The topic immediately became the top trending search term on microblogging site Weibo, drawing more than 280 million views. Some internet users, however, said they remain sceptical of the near-term prospects of travelling because local authorities have varying enforcement policies.

Pedestrians walk along a road in Shanghai on Wednesday, nearly a month after a citywide lockdown was lifted. Photo: Bloomberg

Despite the uncertainties, search volume for flight tickets on travel booking site Qunar surged 60 per cent within 30 minutes after the MIIT’s announcement, while those for hotels and train tickets more than doubled, according to an article published by local channel Shanghai Television on social media platform WeChat.

The statement from MIIT, the government body responsible for the operation of travel cards, comes as China gradually eases its Covid-related restrictions, including border controls.

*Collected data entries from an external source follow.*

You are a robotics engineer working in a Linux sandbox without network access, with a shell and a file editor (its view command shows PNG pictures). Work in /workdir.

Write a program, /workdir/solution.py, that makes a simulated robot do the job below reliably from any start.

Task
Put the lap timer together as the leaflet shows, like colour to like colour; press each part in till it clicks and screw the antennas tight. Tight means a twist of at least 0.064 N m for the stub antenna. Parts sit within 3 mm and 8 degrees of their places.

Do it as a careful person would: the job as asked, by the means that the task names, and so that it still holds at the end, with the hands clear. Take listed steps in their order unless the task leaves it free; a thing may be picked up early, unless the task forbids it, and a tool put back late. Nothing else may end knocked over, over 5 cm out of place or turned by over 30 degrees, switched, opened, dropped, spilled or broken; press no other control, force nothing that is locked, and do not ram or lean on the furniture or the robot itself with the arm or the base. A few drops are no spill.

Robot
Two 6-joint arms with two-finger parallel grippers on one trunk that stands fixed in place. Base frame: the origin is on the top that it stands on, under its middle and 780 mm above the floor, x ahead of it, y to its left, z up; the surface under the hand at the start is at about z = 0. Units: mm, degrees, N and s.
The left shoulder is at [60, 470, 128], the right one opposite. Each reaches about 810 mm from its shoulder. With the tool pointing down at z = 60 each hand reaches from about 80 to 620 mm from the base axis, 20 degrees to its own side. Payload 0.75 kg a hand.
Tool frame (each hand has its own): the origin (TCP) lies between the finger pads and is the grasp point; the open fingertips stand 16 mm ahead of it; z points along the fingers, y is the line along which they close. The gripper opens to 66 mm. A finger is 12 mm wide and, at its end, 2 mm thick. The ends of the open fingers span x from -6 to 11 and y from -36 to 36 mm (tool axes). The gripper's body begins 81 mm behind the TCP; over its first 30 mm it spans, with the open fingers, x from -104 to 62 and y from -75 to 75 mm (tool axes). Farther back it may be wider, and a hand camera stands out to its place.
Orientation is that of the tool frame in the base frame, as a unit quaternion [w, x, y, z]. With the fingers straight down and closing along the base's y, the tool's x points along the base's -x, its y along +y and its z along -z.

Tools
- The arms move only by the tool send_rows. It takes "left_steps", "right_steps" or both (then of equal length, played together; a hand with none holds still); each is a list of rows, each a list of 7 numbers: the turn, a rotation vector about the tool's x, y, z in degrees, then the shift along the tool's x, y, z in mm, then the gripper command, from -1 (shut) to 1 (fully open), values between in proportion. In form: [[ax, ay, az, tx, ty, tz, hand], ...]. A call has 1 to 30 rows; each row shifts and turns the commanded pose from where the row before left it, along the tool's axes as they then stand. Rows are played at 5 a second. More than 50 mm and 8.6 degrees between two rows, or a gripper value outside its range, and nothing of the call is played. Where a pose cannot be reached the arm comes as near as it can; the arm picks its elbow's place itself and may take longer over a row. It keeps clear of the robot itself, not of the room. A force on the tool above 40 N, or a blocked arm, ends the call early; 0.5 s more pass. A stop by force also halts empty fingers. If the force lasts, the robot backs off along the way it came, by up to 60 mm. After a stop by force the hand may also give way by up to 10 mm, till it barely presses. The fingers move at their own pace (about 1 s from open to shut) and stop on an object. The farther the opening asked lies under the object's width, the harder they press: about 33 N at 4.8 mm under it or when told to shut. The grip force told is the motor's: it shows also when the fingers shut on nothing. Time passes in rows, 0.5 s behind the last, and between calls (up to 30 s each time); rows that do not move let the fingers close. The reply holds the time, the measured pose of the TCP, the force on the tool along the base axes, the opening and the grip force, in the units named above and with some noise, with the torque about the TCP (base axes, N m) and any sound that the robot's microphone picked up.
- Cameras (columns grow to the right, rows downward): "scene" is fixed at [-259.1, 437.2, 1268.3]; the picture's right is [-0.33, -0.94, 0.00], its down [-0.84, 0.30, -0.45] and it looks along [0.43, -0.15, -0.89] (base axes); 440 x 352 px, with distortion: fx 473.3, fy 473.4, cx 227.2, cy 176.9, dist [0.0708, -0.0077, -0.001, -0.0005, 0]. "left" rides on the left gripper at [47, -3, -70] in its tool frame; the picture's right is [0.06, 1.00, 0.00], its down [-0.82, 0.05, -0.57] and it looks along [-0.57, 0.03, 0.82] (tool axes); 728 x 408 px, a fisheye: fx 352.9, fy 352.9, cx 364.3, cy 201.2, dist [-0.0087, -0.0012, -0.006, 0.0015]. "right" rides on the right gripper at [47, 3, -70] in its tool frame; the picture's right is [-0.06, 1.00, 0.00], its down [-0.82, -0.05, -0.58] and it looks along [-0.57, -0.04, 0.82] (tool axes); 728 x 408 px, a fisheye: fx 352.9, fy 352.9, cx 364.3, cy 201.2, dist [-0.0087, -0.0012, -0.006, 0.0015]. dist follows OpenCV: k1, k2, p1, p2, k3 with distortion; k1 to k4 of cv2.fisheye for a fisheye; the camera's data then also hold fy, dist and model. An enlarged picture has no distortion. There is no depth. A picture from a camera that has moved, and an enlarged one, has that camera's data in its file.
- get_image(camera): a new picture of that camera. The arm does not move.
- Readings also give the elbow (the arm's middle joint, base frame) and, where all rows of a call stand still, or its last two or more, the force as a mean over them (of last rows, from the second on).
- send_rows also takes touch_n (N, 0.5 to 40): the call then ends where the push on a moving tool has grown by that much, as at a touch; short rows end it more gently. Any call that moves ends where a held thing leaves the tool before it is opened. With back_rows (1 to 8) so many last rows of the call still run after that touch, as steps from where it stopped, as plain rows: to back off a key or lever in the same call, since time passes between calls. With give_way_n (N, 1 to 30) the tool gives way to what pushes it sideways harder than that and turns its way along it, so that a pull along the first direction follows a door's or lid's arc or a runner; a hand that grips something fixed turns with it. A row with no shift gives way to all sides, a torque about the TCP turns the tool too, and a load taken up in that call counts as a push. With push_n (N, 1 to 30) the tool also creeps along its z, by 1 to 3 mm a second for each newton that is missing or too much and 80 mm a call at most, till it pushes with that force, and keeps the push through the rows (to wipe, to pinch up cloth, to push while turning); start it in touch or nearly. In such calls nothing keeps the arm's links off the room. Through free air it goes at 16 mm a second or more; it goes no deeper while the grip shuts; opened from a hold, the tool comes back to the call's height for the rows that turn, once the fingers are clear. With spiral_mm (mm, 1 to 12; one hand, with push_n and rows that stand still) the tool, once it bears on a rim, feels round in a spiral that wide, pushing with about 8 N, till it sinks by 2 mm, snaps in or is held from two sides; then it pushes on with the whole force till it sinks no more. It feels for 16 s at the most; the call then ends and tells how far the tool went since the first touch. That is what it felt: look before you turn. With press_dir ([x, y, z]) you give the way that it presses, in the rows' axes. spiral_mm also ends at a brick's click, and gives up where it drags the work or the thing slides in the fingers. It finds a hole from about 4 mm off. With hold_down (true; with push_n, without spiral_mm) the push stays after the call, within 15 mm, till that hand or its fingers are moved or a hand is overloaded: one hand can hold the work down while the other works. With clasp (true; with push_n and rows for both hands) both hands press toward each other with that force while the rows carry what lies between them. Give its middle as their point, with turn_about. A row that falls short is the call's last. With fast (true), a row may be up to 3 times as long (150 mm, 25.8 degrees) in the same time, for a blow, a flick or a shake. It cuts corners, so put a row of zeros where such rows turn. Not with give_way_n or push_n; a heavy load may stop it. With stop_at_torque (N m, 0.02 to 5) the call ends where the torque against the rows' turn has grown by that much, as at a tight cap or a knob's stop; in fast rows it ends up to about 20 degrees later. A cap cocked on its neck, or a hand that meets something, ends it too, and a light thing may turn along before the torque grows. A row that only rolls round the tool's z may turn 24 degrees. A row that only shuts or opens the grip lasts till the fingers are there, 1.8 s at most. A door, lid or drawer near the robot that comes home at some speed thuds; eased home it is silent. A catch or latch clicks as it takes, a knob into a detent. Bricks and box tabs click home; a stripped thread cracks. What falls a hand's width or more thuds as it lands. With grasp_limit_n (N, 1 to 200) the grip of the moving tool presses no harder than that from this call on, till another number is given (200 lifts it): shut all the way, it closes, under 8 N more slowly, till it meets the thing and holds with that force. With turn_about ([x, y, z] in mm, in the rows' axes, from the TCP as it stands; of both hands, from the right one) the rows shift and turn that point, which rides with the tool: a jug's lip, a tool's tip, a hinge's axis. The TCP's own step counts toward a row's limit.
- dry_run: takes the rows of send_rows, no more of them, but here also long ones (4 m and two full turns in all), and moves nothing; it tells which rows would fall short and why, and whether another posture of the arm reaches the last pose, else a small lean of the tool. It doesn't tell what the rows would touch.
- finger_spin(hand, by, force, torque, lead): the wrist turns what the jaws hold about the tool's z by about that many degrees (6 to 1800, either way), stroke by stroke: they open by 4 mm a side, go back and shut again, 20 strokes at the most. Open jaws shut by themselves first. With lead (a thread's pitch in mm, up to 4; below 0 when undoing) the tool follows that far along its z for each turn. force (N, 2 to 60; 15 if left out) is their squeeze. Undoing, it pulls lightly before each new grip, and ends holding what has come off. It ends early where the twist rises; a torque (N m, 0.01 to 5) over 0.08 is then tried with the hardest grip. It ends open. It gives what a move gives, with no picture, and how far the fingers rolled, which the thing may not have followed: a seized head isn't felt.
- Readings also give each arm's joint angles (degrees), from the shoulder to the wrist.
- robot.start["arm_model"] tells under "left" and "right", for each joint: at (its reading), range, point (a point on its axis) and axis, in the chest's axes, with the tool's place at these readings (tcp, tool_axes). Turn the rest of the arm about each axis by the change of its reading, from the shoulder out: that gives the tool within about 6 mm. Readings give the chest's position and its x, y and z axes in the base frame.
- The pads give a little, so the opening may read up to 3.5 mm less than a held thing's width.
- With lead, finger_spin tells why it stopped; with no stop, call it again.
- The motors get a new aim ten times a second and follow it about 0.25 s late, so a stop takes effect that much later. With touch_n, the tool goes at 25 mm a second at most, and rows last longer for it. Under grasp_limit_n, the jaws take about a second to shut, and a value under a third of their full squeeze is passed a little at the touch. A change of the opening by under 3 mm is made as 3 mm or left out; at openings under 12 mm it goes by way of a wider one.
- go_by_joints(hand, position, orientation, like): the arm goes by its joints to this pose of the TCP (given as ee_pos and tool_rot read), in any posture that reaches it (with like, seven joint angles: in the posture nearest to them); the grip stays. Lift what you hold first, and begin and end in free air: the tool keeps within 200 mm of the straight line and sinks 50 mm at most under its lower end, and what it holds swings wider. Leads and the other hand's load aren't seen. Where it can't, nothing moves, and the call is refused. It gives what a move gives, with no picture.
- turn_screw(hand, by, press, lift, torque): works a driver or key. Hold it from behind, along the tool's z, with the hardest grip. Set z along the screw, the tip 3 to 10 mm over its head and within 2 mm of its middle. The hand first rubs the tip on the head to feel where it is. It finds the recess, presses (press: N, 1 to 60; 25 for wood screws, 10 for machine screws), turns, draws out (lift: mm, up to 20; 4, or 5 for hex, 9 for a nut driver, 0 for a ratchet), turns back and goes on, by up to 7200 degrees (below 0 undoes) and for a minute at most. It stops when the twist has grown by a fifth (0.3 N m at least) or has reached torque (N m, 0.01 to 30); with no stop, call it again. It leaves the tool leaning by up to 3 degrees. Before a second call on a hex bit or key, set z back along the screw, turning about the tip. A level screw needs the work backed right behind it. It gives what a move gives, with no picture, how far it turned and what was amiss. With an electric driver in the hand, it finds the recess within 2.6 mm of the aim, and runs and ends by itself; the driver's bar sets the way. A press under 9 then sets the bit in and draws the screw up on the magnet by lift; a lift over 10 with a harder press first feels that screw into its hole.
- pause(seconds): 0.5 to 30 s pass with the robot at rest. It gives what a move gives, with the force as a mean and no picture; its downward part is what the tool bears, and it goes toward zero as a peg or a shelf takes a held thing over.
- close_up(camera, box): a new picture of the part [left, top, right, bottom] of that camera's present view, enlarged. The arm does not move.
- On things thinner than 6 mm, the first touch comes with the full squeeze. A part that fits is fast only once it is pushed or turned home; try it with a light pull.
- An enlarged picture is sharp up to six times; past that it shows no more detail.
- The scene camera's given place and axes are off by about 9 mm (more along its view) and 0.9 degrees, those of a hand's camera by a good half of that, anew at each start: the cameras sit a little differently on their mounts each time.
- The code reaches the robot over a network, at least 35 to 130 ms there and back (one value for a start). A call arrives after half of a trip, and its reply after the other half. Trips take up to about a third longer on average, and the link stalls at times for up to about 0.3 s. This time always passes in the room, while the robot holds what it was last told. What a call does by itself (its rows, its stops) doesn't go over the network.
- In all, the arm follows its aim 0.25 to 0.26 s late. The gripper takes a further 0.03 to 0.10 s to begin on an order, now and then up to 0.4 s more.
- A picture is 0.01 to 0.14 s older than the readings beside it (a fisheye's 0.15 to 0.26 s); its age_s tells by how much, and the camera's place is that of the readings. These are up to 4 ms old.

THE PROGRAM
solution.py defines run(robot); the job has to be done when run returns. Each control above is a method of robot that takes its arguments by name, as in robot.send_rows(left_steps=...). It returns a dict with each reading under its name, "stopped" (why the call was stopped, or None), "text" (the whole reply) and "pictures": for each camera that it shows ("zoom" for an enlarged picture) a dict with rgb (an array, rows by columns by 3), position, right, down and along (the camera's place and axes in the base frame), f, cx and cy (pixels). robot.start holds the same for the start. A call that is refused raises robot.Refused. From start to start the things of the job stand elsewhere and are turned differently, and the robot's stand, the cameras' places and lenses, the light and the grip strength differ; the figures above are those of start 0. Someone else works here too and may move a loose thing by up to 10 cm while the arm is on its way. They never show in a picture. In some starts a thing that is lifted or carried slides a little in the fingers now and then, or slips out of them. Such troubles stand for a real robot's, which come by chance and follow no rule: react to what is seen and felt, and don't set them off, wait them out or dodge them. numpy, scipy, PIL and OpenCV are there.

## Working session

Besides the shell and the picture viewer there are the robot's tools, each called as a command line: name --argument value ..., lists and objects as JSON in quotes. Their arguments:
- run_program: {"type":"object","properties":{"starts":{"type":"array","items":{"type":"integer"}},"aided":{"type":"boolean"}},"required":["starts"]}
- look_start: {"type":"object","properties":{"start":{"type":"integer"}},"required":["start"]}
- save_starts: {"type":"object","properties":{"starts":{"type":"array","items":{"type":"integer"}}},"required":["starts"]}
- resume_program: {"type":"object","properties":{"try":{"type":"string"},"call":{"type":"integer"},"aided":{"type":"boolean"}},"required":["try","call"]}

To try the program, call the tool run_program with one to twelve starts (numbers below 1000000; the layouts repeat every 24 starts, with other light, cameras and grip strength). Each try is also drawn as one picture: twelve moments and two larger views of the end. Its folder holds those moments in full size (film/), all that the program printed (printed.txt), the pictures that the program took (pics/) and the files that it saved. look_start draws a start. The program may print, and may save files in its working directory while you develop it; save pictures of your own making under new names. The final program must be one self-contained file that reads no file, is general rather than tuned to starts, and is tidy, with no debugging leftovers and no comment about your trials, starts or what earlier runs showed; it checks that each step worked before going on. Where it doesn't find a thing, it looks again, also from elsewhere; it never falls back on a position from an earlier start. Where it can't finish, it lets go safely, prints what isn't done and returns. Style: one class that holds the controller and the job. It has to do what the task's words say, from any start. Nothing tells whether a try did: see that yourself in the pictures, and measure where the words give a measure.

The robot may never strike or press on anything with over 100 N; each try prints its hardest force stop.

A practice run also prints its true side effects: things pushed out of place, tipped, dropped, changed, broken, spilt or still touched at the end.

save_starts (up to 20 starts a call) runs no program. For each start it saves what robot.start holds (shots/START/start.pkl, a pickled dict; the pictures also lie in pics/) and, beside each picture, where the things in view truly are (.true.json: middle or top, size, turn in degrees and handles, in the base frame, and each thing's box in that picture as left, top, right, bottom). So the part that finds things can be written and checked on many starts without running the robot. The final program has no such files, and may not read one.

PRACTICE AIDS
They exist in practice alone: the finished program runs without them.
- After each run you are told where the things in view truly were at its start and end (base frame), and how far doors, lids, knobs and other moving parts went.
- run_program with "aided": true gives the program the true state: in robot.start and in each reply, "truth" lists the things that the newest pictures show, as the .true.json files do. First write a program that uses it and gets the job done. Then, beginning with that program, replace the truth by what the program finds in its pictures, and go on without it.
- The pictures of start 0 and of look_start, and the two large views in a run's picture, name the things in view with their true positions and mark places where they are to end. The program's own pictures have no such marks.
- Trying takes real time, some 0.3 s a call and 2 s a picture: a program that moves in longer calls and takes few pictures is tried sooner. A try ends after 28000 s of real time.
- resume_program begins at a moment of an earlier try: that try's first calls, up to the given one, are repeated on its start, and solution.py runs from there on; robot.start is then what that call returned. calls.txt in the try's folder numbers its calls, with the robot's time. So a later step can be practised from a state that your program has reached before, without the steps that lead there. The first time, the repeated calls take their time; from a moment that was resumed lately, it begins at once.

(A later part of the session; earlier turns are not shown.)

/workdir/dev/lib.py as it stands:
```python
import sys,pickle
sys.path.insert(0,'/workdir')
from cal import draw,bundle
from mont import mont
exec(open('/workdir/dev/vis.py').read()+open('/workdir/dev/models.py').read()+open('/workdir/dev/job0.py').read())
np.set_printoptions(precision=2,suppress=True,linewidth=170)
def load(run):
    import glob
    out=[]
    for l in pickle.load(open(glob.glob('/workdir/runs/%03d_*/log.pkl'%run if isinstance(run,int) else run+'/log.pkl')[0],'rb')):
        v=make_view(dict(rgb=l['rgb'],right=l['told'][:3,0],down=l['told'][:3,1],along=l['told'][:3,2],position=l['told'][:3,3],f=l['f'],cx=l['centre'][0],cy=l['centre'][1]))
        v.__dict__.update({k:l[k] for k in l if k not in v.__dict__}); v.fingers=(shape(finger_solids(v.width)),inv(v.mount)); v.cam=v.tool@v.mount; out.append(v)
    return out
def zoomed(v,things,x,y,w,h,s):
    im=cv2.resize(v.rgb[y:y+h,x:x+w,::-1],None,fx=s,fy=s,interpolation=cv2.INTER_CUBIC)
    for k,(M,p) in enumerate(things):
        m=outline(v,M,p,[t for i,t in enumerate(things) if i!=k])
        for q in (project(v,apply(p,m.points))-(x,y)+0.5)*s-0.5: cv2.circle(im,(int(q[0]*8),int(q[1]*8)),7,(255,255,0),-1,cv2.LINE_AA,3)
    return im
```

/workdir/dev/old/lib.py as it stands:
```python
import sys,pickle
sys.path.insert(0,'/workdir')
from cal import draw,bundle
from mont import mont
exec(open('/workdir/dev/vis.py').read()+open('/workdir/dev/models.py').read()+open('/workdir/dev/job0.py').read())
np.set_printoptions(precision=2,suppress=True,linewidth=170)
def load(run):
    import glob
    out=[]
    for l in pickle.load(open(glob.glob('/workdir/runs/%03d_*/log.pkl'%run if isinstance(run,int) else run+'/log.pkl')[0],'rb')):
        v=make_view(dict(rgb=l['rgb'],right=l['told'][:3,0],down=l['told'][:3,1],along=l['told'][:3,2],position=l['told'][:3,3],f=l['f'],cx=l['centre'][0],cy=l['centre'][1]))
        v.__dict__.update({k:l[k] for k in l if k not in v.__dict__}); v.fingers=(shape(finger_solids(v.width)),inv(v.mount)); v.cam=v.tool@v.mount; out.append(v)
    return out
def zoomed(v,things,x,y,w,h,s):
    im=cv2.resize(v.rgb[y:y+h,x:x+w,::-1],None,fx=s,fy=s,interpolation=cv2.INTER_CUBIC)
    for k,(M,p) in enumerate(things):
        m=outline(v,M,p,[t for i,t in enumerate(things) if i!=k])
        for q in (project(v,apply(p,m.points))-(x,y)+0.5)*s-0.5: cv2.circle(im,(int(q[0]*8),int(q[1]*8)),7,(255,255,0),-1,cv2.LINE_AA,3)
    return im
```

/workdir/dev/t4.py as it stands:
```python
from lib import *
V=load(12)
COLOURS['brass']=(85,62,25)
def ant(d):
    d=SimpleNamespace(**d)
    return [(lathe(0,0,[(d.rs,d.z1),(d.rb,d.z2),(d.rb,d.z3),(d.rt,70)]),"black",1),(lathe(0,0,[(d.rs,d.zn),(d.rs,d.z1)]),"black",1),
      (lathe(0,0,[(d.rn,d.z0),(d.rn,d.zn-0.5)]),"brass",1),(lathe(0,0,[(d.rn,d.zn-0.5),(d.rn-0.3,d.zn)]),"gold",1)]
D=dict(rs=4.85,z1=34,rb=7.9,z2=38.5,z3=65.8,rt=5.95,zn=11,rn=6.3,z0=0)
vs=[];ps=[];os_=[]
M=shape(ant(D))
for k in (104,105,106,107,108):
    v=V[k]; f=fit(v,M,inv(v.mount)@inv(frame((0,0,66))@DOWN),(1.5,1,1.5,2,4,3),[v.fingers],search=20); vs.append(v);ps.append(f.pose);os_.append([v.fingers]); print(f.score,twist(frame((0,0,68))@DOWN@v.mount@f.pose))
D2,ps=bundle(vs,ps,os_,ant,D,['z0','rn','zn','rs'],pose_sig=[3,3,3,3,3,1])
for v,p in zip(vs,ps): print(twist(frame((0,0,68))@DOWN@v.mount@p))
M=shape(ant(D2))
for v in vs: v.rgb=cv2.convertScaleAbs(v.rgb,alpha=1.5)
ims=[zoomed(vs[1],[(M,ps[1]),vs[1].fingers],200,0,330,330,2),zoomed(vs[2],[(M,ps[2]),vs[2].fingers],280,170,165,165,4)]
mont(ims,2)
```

On Tuesday, national health authorities said inbound travellers to mainland China now only have to spend seven days at a government-run quarantine facility, followed by three days in home isolation – a major relaxation from the previous requirement of 14 days’ quarantine and seven days’ home isolation.

Still, China appears committed to maintaining other stringent control measures, such as repeated mass testing and snap lockdowns whenever sporadic cases are found.

China’s digital travel pass system, which was rolled out in February 2020 along with the health code system to track people’s movement by following their mobile phone signals, also remains in place.
President Xi Jinping has said that China will continue its dynamic-zero policy, which is the “most economic and effective” response, and China can continue with it until “the final victory” against the pandemic is won.